Der SPD-Politiker Martin Schulz hielt nach Gaulands Rede einen spontanen Zwischenappell, um vor der AfD zu warnen. Die Partei gehöre auf den Misthaufen der Geschichte, so Schulz. Sie benutze Werkzeuge des Faschismus, indem sie propagiere, dass die Migranten an allem Schuld wären.

Es folgte die Rede der Bundeskanzlerin. Merkel ging dabei auf die Proteste in Chemnitz und Köthen ein. Sie äußerte Verständnis für die Aufgebrachtheit von Bürgern über die Verbrechen, machte aber auch deutlich, dass die Empörung keine Rechtfertigung für „menschenverachtende Demonstrationen, Hetze, Naziparolen und Gewalt“ sein dürfe.

Es folgte der Redebeitrag Christian Lindners. Darin kritisierte der FPD-Chef die Art und Weise der Debatte zwischen der AfD und anderen Parteien. „Wir sprechen hier schon wieder ausschließlich über Migration. Ich glaube, dass die Menschen hier in diesem Land auch kein Verständnis haben, wie hier argumentiert und debattiert wird.“ Er stimmte Gauland zu, dass es manche Politiker gebe, die auf dem linken Auge blind sind, aber die AfD sei selbst auf dem rechten Auge blind, erklärte Lindner.

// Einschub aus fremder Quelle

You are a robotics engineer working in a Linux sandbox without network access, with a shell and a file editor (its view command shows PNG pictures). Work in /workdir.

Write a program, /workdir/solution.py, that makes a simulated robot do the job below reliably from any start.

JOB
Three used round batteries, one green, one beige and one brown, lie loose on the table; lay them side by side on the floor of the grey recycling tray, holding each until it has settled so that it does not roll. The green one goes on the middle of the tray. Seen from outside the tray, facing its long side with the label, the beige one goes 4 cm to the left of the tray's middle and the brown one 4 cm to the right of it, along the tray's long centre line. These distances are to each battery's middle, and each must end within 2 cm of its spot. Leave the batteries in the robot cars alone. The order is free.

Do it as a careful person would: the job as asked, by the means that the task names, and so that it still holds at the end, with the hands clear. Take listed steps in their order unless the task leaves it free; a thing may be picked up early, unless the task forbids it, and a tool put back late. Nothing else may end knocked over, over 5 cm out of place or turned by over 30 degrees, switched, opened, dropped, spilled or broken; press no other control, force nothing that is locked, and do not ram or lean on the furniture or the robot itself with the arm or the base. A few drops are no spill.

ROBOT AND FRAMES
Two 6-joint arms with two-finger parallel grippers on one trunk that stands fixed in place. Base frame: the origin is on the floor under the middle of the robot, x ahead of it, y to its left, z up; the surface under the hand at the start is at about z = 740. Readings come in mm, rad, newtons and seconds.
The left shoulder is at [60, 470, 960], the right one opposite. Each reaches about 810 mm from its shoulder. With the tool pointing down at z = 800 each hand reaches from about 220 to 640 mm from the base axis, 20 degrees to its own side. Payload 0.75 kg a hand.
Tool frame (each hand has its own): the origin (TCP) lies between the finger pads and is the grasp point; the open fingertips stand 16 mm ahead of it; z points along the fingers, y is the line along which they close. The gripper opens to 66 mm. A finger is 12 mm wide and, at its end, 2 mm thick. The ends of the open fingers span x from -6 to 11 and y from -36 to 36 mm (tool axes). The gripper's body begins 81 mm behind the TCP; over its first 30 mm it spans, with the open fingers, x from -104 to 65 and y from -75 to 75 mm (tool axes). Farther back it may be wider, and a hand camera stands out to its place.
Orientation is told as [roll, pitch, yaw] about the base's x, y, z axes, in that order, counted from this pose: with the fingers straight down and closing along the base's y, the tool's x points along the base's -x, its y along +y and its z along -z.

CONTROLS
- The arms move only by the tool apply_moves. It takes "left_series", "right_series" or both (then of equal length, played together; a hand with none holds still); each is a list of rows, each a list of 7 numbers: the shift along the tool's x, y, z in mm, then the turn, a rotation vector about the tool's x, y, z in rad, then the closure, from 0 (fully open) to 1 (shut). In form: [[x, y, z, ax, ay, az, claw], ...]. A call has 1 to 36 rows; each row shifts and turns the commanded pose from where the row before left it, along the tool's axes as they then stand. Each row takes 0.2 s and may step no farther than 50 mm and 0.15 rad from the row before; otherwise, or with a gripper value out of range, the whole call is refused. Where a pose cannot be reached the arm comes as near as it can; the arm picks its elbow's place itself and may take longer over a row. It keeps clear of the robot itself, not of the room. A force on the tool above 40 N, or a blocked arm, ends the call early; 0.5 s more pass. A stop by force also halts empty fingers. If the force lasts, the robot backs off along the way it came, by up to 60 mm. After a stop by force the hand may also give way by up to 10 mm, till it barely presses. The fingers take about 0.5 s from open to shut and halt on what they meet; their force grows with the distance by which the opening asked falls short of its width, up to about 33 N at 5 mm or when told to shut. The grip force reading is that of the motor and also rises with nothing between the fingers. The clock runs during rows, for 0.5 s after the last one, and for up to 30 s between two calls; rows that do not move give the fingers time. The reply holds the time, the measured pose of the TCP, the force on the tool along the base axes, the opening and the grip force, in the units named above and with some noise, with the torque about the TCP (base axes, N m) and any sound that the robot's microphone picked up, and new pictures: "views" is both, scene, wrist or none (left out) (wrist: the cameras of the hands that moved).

Dann sprach Dietmar Bartsch von den Linken. Er warf der Bundesregierung vor, bei den Bürgern für Verunsicherung zu sorgen. Deren ewiges „Weiter so“ hätte im Ergebnis eine „handfeste Krise der Demokratie“ verursacht. Besonders unverantwortlich nannte er die Äußerung von Horst Seehofer, wonach die Migration die "Mutter aller Probleme" sei. Damit hätte der Innenminister 20 Millionen Deutsche diskreditiert, die eine Migrationsgeschichte haben, so Bartsch.